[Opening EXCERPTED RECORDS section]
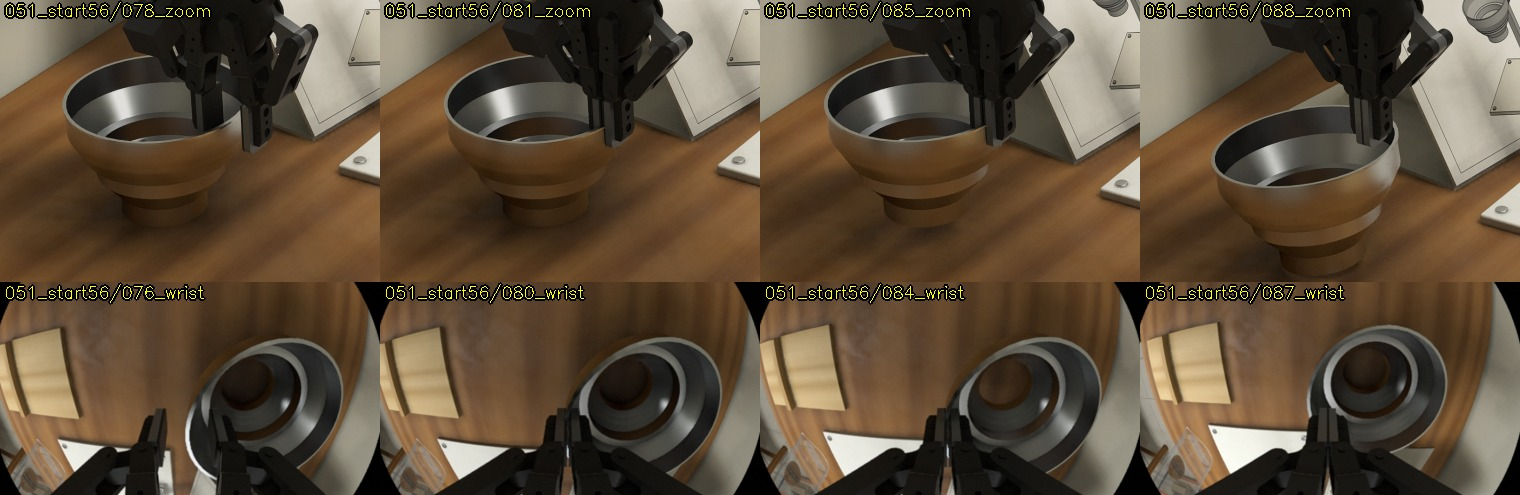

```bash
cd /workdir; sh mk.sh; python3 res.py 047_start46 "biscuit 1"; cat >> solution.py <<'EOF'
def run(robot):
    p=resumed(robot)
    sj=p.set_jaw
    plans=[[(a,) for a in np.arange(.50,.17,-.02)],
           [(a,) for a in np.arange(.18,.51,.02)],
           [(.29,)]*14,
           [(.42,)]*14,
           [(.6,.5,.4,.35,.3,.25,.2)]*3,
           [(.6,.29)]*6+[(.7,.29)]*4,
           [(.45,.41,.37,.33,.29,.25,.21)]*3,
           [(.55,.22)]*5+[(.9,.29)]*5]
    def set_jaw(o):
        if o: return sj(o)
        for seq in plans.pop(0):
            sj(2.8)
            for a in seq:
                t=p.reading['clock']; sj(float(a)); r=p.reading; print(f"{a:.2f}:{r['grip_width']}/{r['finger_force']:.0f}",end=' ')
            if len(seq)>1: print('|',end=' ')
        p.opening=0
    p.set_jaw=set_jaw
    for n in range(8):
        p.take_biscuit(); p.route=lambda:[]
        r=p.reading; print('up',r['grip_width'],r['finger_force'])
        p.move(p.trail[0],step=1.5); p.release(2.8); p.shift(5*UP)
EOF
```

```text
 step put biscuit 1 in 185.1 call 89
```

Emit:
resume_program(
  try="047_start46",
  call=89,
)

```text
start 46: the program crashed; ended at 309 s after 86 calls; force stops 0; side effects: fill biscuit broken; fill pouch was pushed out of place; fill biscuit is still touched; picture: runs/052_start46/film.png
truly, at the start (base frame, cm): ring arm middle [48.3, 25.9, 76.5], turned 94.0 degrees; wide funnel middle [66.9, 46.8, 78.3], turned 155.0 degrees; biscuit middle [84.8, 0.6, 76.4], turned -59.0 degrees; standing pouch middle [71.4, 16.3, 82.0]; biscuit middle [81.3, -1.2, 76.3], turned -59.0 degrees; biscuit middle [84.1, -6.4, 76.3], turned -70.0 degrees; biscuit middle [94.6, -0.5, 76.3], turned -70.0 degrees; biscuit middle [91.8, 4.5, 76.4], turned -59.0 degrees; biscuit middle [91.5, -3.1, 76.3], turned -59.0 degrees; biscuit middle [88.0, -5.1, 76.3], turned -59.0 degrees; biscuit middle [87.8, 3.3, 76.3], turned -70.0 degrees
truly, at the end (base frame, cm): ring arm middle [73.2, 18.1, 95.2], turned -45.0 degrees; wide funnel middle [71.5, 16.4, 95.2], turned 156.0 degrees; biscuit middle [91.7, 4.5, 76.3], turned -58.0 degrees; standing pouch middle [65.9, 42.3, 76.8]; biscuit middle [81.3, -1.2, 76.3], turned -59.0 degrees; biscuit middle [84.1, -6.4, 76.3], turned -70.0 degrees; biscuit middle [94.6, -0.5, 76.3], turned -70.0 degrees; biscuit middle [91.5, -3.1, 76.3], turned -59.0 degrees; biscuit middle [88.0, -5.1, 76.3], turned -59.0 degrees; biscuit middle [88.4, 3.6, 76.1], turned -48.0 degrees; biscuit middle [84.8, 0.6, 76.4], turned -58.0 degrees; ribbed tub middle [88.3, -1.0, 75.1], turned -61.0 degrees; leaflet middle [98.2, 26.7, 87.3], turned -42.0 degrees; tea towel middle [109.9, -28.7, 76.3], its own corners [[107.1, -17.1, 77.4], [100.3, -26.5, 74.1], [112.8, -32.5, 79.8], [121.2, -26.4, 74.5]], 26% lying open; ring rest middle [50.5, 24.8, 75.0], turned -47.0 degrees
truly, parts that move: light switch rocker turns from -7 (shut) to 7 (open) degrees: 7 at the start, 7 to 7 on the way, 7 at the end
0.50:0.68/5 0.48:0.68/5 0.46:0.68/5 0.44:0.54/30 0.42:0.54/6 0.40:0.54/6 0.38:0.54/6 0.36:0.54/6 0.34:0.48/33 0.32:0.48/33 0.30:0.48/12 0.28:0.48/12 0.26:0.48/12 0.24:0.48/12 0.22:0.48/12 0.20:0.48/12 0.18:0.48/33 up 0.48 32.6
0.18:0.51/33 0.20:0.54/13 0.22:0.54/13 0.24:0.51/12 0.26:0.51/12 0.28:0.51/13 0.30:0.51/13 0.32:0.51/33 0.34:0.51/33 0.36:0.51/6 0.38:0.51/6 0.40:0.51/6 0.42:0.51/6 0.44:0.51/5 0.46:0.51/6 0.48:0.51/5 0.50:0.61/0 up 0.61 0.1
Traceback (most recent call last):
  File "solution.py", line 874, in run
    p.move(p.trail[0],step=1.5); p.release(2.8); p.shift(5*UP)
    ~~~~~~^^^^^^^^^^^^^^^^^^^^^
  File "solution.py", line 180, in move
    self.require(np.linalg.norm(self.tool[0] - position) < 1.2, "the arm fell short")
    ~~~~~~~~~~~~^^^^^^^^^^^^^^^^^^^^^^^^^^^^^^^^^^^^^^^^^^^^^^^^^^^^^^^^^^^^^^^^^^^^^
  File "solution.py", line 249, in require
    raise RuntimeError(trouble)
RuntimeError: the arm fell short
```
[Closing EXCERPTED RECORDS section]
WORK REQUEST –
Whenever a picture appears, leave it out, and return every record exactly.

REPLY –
```bash
cd /workdir; sh mk.sh; python3 res.py 047_start46 "biscuit 1"; cat >> solution.py <<'EOF'
def run(robot):
    p=resumed(robot)
    sj=p.set_jaw
    plans=[[(a,) for a in np.arange(.50,.17,-.02)],
           [(a,) for a in np.arange(.18,.51,.02)],
           [(.29,)]*14,
           [(.42,)]*14,
           [(.6,.5,.4,.35,.3,.25,.2)]*3,
           [(.6,.29)]*6+[(.7,.29)]*4,
           [(.45,.41,.37,.33,.29,.25,.21)]*3,
           [(.55,.22)]*5+[(.9,.29)]*5]
    def set_jaw(o):
        if o: return sj(o)
        for seq in plans.pop(0):
            sj(2.8)
            for a in seq:
                t=p.reading['clock']; sj(float(a)); r=p.reading; print(f"{a:.2f}:{r['grip_width']}/{r['finger_force']:.0f}",end=' ')
            if len(seq)>1: print('|',end=' ')
        p.opening=0
    p.set_jaw=set_jaw
    for n in range(8):
        p.take_biscuit(); p.route=lambda:[]
        r=p.reading; print('up',r['grip_width'],r['finger_force'])
        p.move(p.trail[0],step=1.5); p.release(2.8); p.shift(5*UP)
EOF
```

```text
 step put biscuit 1 in 185.1 call 89
```

Emit:
resume_program(
  try="047_start46",
  call=89,
)

```text
start 46: the program crashed; ended at 309 s after 86 calls; force stops 0; side effects: fill biscuit broken; fill pouch was pushed out of place; fill biscuit is still touched; picture: runs/052_start46/film.png
truly, at the start (base frame, cm): ring arm middle [48.3, 25.9, 76.5], turned 94.0 degrees; wide funnel middle [66.9, 46.8, 78.3], turned 155.0 degrees; biscuit middle [84.8, 0.6, 76.4], turned -59.0 degrees; standing pouch middle [71.4, 16.3, 82.0]; biscuit middle [81.3, -1.2, 76.3], turned -59.0 degrees; biscuit middle [84.1, -6.4, 76.3], turned -70.0 degrees; biscuit middle [94.6, -0.5, 76.3], turned -70.0 degrees; biscuit middle [91.8, 4.5, 76.4], turned -59.0 degrees; biscuit middle [91.5, -3.1, 76.3], turned -59.0 degrees; biscuit middle [88.0, -5.1, 76.3], turned -59.0 degrees; biscuit middle [87.8, 3.3, 76.3], turned -70.0 degrees
truly, at the end (base frame, cm): ring arm middle [73.2, 18.1, 95.2], turned -45.0 degrees; wide funnel middle [71.5, 16.4, 95.2], turned 156.0 degrees; biscuit middle [91.7, 4.5, 76.3], turned -58.0 degrees; standing pouch middle [65.9, 42.3, 76.8]; biscuit middle [81.3, -1.2, 76.3], turned -59.0 degrees; biscuit middle [84.1, -6.4, 76.3], turned -70.0 degrees; biscuit middle [94.6, -0.5, 76.3], turned -70.0 degrees; biscuit middle [91.5, -3.1, 76.3], turned -59.0 degrees; biscuit middle [88.0, -5.1, 76.3], turned -59.0 degrees; biscuit middle [88.4, 3.6, 76.1], turned -48.0 degrees; biscuit middle [84.8, 0.6, 76.4], turned -58.0 degrees; ribbed tub middle [88.3, -1.0, 75.1], turned -61.0 degrees; leaflet middle [98.2, 26.7, 87.3], turned -42.0 degrees; tea towel middle [109.9, -28.7, 76.3], its own corners [[107.1, -17.1, 77.4], [100.3, -26.5, 74.1], [112.8, -32.5, 79.8], [121.2, -26.4, 74.5]], 26% lying open; ring rest middle [50.5, 24.8, 75.0], turned -47.0 degrees
truly, parts that move: light switch rocker turns from -7 (shut) to 7 (open) degrees: 7 at the start, 7 to 7 on the way, 7 at the end
0.50:0.68/5 0.48:0.68/5 0.46:0.68/5 0.44:0.54/30 0.42:0.54/6 0.40:0.54/6 0.38:0.54/6 0.36:0.54/6 0.34:0.48/33 0.32:0.48/33 0.30:0.48/12 0.28:0.48/12 0.26:0.48/12 0.24:0.48/12 0.22:0.48/12 0.20:0.48/12 0.18:0.48/33 up 0.48 32.6
0.18:0.51/33 0.20:0.54/13 0.22:0.54/13 0.24:0.51/12 0.26:0.51/12 0.28:0.51/13 0.30:0.51/13 0.32:0.51/33 0.34:0.51/33 0.36:0.51/6 0.38:0.51/6 0.40:0.51/6 0.42:0.51/6 0.44:0.51/5 0.46:0.51/6 0.48:0.51/5 0.50:0.61/0 up 0.61 0.1
Traceback (most recent call last):
  File "solution.py", line 874, in run
    p.move(p.trail[0],step=1.5); p.release(2.8); p.shift(5*UP)
    ~~~~~~^^^^^^^^^^^^^^^^^^^^^
  File "solution.py", line 180, in move
    self.require(np.linalg.norm(self.tool[0] - position) < 1.2, "the arm fell short")
    ~~~~~~~~~~~~^^^^^^^^^^^^^^^^^^^^^^^^^^^^^^^^^^^^^^^^^^^^^^^^^^^^^^^^^^^^^^^^^^^^^
  File "solution.py", line 249, in require
    raise RuntimeError(trouble)
RuntimeError: the arm fell short
```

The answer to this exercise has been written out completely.